Pada perkembangannya, kaum
abangan pernah melebur dengan para
penganut ajaran marxisme (Anam,
2016). Marxisme merupakan ajaran
yang pandangannya bersumber pada
Karl Marx (Hadi, 2019). Ajaran
Marxisme sendiri mengajak
penganutnya untuk memisahkan urusan
agama dalam kehidupan individu.
Semakin seseorang taat dalam
beragama membuat orang itu semakin
tidak produktif dalam menjalani
kehidupannya (Farihah, 2015).
Peleburan ini menandakan
adanya kesesuaian antara kaum
abangan dengan para simpatisan PKI.
Kesesuaian antara kaum abangan
dengan penganut marxisme salah
satunya terletak pada ritual yang
dilakukan oleh kaum abangan. Kaum
abangan mencoba untuk memurnikan
ritual-ritualnya dari pengaruh agama
Islam.
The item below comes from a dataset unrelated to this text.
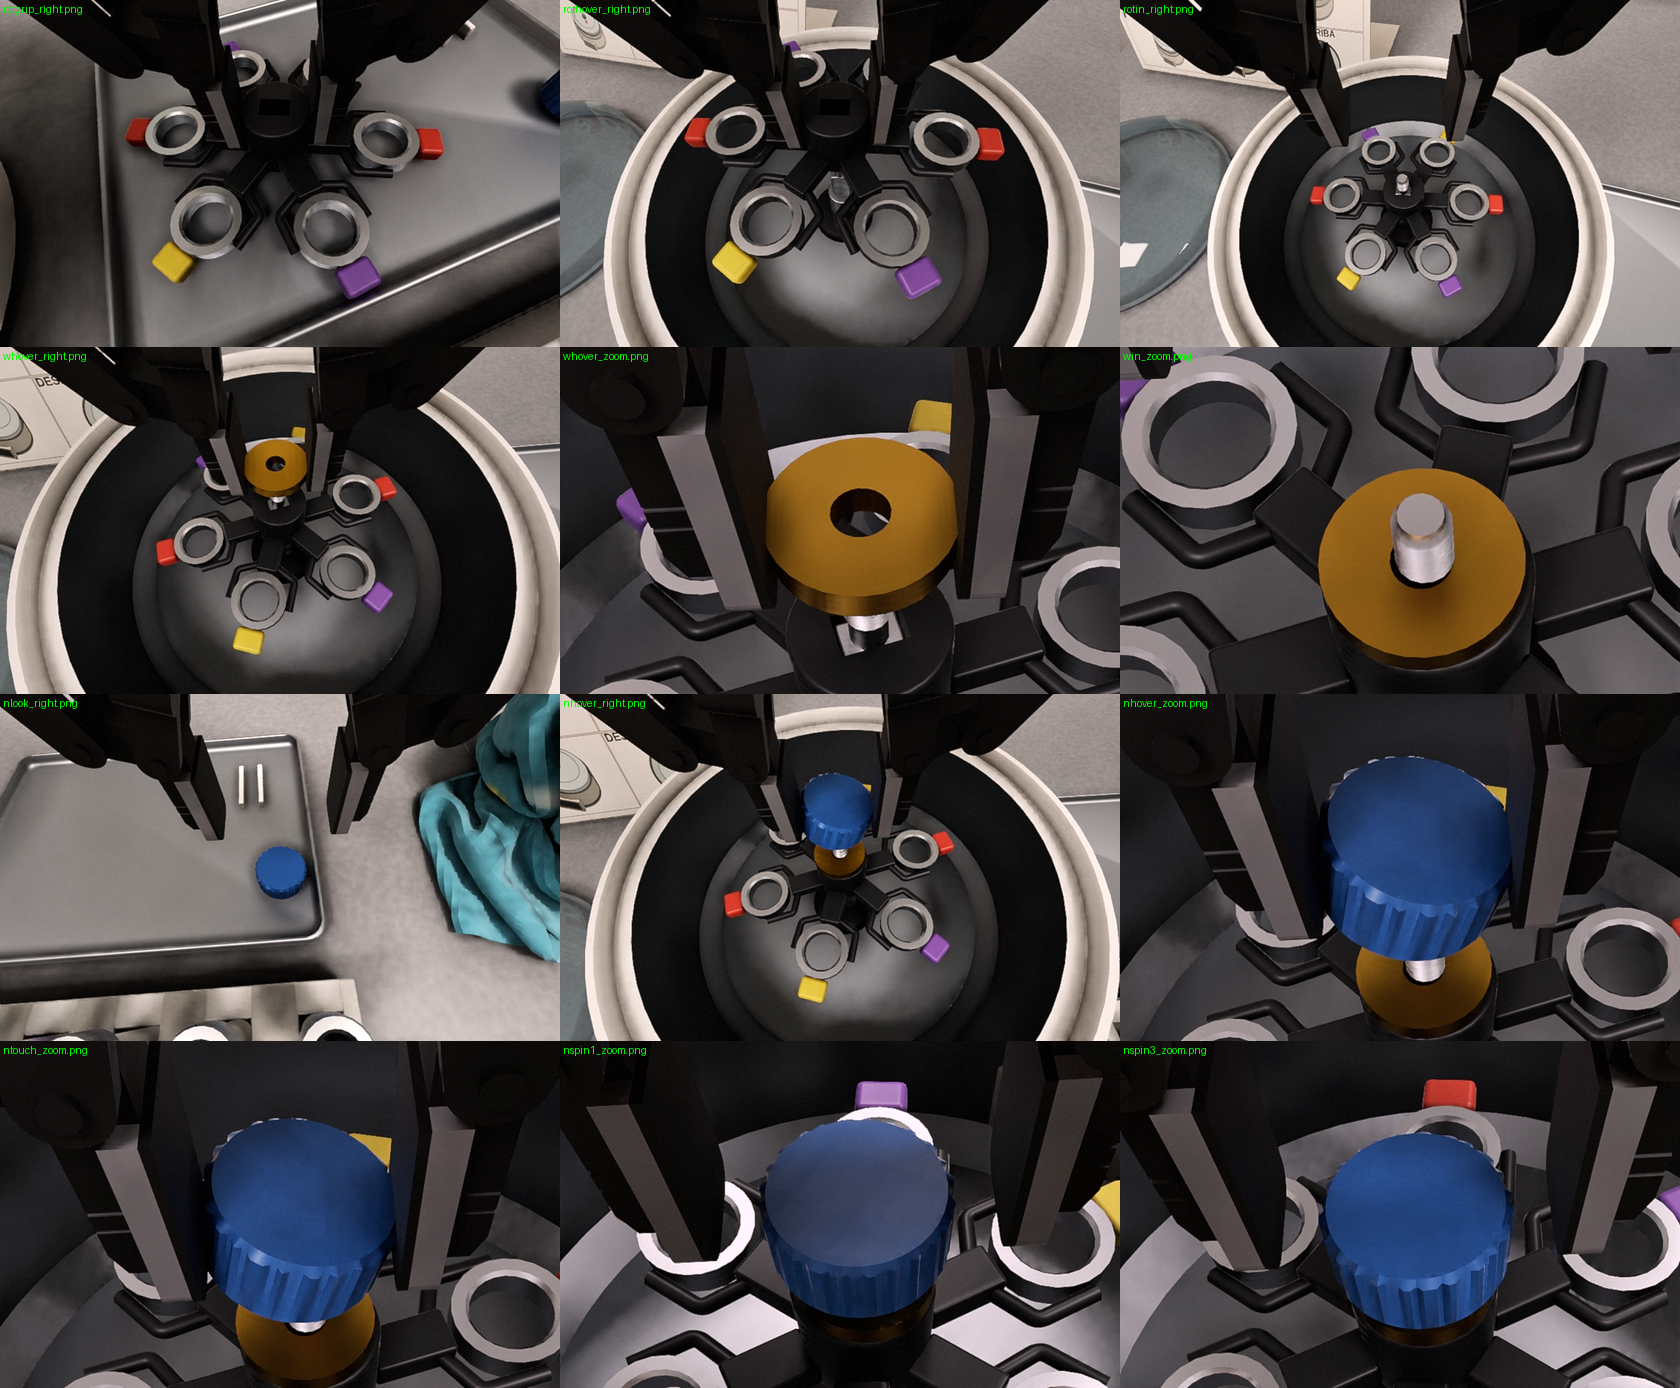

Begitu pula para simpatisan PKI
yang sedari awal telah anti terhadap
agama sesuai dengan ajaran Marxisme.
Adanya kesesuaian antara tujuan yang
hendak dicapai juga menjadi faktor lain
dari harmonisnya hubungan kaum
abangan dengan para simpatisan PKI.
Kaum abangan yang hendak menaikkan
taraf hidup sangat sesuai dengan salah
satu tujuan para simpatisan PKI yaitu
mensejahterakan rakyat kecil terutama
para petani.
Oleh karena mayoritas
masyarakat Blitar, khususnya Blitar
Selatan bermatapencaharian sebagai
petani membuat mereka tidak terlepas
dari pengaruh propaganda para
simpatisan PKI. Melalui berbagai
propaganda yang dilakukan, para
simpatisan PKI mampu meraih simpati
masyarakat Blitar Selatan yang
sebagian besar bekerja sebagai petani
dengan kondisi perekonomian
tergolong rendah. Keresahan terjadi
ketika masyarakat dipaksa oleh
keadaan untuk bergabung bersama
barisan para simpatisan PKI. Keresahan
ini berawal ketika para simpatisan PKI
mengambil paksa hasil pertanian dan
peternakan masyarakat yang tidak ingin
begabung bersama para simpatisan
PKI. Kondisi ini membuat masyarakat
yang sebelumnya memeluk agama
Islam melepaskan identitas keagamaan
mereka untuk bergabung dalam barisan
para simpatisan PKI daripada harus
dibunuh.
Kondisi yang dialami
masyarakat Blitar Selatan selama 10
tahun sejak awal kedatangan para
simpatisan PKI tentu membuat mereka
mengalami trauma. Maka untuk
memulihkan kondisi traumatis atas apa
yang telah mereka alami, pemerintah
merasa perlu melakukan Islamisasi
guna membangun pondasi akidah yang
kuat secara batiniah. Islamisasi disini
bermaksud menanamkan kembali nilai-
nilai keislaman. Nilai-nilai keislaman
yang sebelumnya sempat memudar
karena dominasi pengaruh komunisme
perlahan ditanamkan kembali oleh para
pemuka agama yang dikirim oleh
Jurnal Studi Agama dan Masyarakat 29
Vol. 18, No. 1, Juni 2022, p. 21-35
ISSN: 1829-8257; ISSN: 2540-8232 Panji Setyo Nugroho (Islamisasi Blitar Selatan)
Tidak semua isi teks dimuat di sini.